DSIJ Mindshare

GAIL inks agreement with US's Chenerie Energy

Upstream major GAIL (India) has signed a sales and purchase agreement (SPA) for the supply of 3.5 million tonnes per annum (MTPA) of LNG over 20 years with Sabine Pass Liquefaction, LLC, a subsidiary of Cheniere Energy Partners, L.P., USA.

According to the terms of the agreement, the LNG would be supplied from Train 4 of the Sabine Pass LNG receiving terminal located on the Sabine Pass Channel in western Cameron Parish, Louisiana and would commence operations in the year 2017. The SPA which has a term of 20 years could be further extended by ten years on mutual consent.

Based on observations, the SPA states that GAIL will pay Sabine Liquefaction on the basis of Henry Hub prices which are the US bulk market benchmark for natural gas. Currently the Henry Hub is trading at USD 3.26 per MMBTU down by almost 39% on an YTD basis. At current prices, it seems to be a favourable deal for GAIL. However, with operations slated to commence from the year 2017, the overall scenario could change considerably.

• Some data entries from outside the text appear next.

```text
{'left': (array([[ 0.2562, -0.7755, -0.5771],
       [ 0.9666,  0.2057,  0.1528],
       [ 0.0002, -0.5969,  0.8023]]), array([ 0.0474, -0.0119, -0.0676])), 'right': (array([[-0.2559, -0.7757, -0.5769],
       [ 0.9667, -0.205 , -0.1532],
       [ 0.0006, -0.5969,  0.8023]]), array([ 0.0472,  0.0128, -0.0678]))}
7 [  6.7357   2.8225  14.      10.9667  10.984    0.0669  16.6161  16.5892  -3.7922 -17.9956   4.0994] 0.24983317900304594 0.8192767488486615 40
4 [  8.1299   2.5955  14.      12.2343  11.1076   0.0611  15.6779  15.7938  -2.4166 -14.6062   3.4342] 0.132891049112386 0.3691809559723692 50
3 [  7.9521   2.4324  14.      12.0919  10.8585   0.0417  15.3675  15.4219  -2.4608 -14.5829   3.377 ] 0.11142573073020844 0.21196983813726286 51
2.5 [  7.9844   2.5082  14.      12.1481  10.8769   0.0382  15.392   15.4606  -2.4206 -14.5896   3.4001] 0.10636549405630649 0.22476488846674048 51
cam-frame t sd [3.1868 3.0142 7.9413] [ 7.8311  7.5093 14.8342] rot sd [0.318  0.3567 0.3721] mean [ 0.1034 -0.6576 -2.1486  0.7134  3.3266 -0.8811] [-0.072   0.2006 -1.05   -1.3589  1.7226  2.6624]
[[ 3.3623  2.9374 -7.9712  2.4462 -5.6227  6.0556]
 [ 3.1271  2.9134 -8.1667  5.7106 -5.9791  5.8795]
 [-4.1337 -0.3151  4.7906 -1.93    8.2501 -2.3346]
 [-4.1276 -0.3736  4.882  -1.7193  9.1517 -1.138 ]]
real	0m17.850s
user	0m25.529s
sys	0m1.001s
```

But looking at the country’s vast requirement for natural gas as a prime energy source in the long term and with the government laying strong emphasis on increasing the share of natural gas in its energy basket from 10% at present to 20% in the near future, we believe it to be a positive development for GAIL.

Further, GAIL has envisaged a robust plan to double its natural gas transmission capacity from the current 170 MMSCMD to 300 MMSCMD by 2013-14. With the outlook for domestic gas supply looking very weak owing to the troubles faced in the KG basin, it is indeed a good move on the part of GAIL to look towards potential imports to meet the high demand here. But again, given that the plans for LNG import will materialise over a period of time, one may expect GAIL to feel the pressure of underutilisation in the short to medium term.

However, the company is said to be taking certain initiatives to build captive LNG capacities in order to augment its expansion plans. As part of this initiative, GAIL has recently acquired its first shale gas assets in the USA from Carrizo Oil & Gas Inc. to enter into an unincorporated joint venture, under which GAIL has acquired a 20% interest in Carrizo’s Eagle Ford Shale acreage position. The company also seems to be scouting prospective LNG imports from Singapore.

On the financial front, the company has performed well in the September quarter with its topline and bottomline growing by a good 20% and 18% respectively. At its CMP of Rs 388.75 per share the counter is trading at 11.8x its annualised EPS of Rs 32.78. But with the subsidy burden issue looming large over the government and coupled with the rising expectations of a higher share to be borne by the upstream majors in order to compensate for OMC losses, we expect GAIL’s financials to come under pressure going forward.